Could I be pregnant?

Question:  I think I’m pregnant. I last came on my period on the 20th march till the 30th of march and haven’t yet come on my period. I had unprotected sex on the 10th of april and 16th of april, i have sore breasts slight tiredness, light vaginal bleeding and put on a bit of weight. i took a pregnancy test but it showed up negative. T.D. (UK)

Answer: OK, let’s look at your dates: The start of your periods was 5½ weeks ago. You had sex 21 days after the start of your period and again six days later (Day 27 of the cycle). If your menstrual cycles are a regular 28 days give or take a day or two, it is unlikely that the two acts of intercourse would have resulted in conception.
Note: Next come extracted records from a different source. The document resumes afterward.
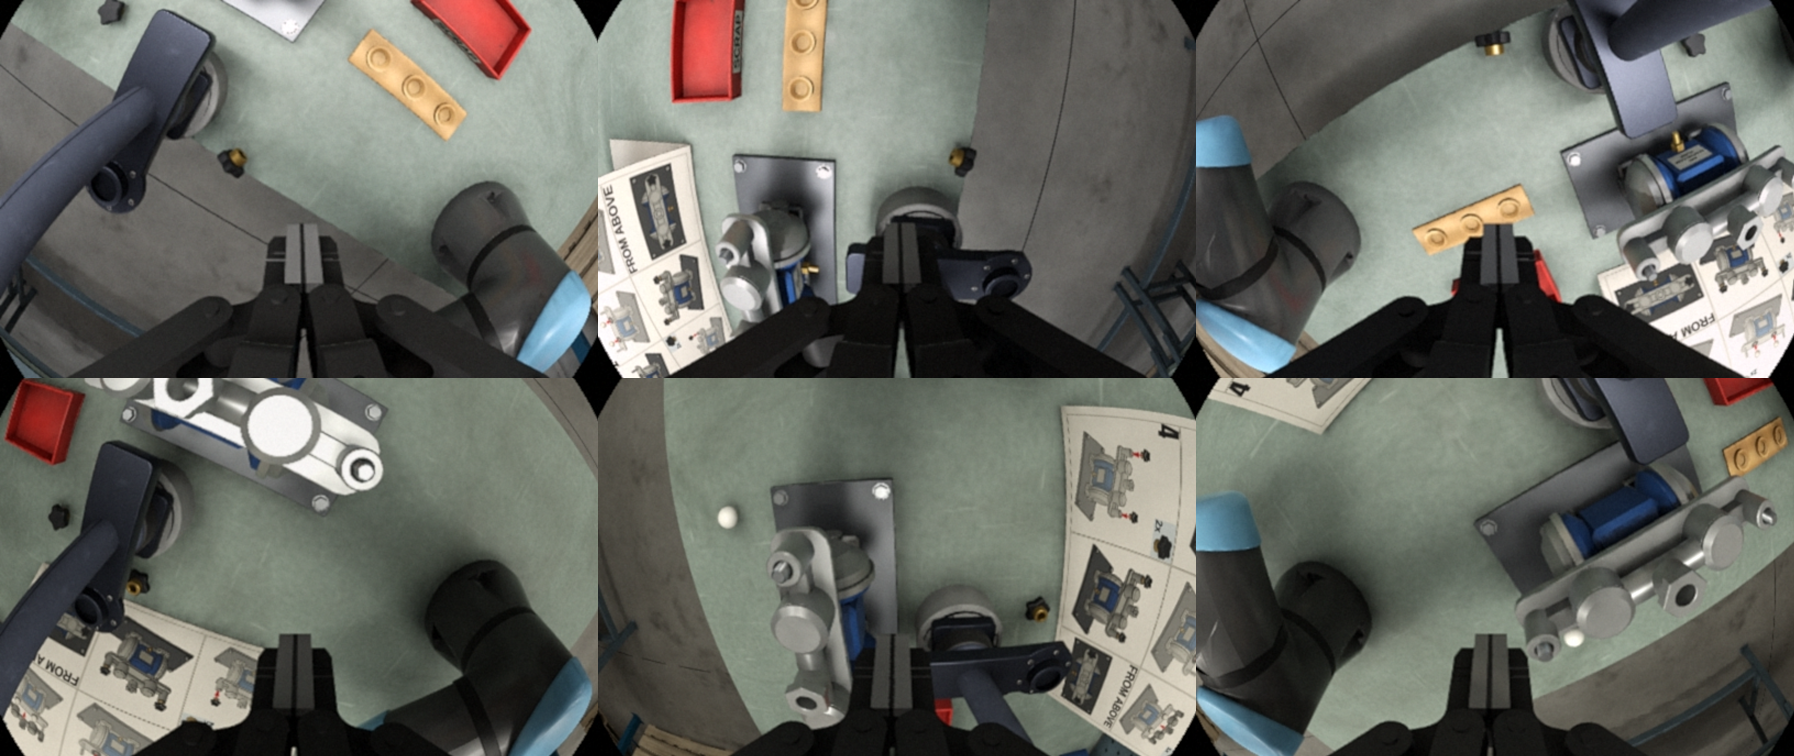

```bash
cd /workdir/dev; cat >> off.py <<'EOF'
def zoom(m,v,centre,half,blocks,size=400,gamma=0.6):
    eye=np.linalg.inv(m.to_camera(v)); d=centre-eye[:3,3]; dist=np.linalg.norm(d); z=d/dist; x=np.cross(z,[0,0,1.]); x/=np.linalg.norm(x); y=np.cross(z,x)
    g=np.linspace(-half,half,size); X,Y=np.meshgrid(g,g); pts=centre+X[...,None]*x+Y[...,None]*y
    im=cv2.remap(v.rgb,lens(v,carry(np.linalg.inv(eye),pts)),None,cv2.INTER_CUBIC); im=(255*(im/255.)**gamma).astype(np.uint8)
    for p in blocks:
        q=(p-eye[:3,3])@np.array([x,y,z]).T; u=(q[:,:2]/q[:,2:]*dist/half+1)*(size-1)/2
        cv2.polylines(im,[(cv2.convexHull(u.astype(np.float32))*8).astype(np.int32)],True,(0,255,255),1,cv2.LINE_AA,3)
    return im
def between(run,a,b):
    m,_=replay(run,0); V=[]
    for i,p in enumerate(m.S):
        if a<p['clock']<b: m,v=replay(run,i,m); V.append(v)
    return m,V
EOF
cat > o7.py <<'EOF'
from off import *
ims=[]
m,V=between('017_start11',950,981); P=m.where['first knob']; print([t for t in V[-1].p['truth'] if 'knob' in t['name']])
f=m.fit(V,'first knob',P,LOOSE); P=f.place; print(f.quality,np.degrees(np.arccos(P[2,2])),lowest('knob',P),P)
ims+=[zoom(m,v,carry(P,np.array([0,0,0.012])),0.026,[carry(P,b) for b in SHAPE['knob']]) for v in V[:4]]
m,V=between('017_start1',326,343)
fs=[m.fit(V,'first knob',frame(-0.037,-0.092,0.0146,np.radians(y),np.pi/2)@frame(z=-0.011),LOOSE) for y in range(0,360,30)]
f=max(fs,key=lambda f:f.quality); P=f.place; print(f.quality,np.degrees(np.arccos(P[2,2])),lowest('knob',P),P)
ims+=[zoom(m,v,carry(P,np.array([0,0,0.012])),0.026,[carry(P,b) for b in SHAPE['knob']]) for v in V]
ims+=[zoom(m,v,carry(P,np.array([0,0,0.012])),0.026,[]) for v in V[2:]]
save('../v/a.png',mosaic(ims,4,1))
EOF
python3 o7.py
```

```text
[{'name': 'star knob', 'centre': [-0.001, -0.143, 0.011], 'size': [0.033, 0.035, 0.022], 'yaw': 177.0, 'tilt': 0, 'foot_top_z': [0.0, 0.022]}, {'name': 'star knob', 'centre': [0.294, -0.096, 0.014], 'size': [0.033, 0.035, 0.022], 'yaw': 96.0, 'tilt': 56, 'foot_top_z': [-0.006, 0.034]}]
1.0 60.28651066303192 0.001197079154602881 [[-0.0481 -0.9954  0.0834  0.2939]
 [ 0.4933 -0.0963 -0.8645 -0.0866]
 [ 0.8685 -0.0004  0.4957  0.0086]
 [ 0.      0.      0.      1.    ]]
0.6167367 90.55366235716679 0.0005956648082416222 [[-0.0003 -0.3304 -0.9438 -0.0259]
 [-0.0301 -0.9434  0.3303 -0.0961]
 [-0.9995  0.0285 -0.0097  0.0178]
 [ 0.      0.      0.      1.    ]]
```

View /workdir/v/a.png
Why? Because it was rather late. Remember, mid-cycle is the most fertile time and therefore the likelihood of conception 21 days after the onset of a period is quite unlikely. On the other hand, if you normally have longer cycles of around 35 days, then the sex you had on the 10th had the potential to result in conception. I repeat, that will only be the case if you normally have longer than average cycles.

With everything that you have told me, my view is that you are probably not pregnant and you have just experienced a delayed period. If the bleeding appears to stop, it may be worthwhile to repeat the pregnancy test a week after the original test just to be sure. If the bleeding progresses into a full-fledged period, it is probably just that: a period.

Prenatal diagnosis of Down’s syndrome  from a distance

Question:  Hi, My name is G*****. I am living in Azerbaijan. One my friend already has one child with down syndrome. He and wife would like to have another child but there is no way in our country to check child's possibility of being down syndrome again and prevent pregnancy.  I would like to know if you do such service for international persons please let me know the how accuracy of the tests and price. Thanks. G. (Azerbaijan)

Answer: Let me state two things from the outset: It is not possible to predict whether any natural conception will result in a Down’s syndrome baby. We cannot therefore talk of preventing a Down’s syndrome pregnancy because such a thing is not possible. The second point I need to make is that, to make a diagnosis of a pregnancy where the baby is affected by Down’s syndrome, all currently available methods are invasive. In other words, you have to get a sample from the mother to analyse to be able to make a diagnosis. It cannot be done any other way.

If we move away from definitive diagnostic tests and consider the less accurate but non-invasive screening tests, blood tests are available at particular stages of pregnancy. However, even for screening tests, for more accuracy; a special scan, accurately timed, is required. This is the nuchal translucency scan which we have discussed on this section. You will also see many advertisements for this on this website. What this means is that, your friends will somehow need to physically travel to a place where these tests are available. I cannot see a possibility of them getting this kind of service without leaving where they are to a place where they can get a service of their choice, ideally after thorough counseling. I hope this helps and my best wishes to them.

Post-coital bleeding

Question:  My wife is about a month since she missed her period. The problem is she bleeds after having intercourse, though not always. What could be causing the vaginal bleeding? B. (Zambia)

Answer: I assume you have done a pregnancy test and that has confirmed that she is pregnant. Be that as it may be, bleeding after intercourse in early pregnancy will have nothing to do with the pregnancy. That is classic ‘contact bleeding’ meaning the bleeding is provoked by repeated contact to a certain part of the lower genital tract. The prime candidate is the cervix. In most cases, contact cervical bleeding is caused by a benign condition called cervical ectropion or cervical erosion. It is not dangerous. However, any cervical bleeding, and I believe this is one, needs to be verified by an examination and direct visualisation. I would urge her to see a doctor for this. Best wishes.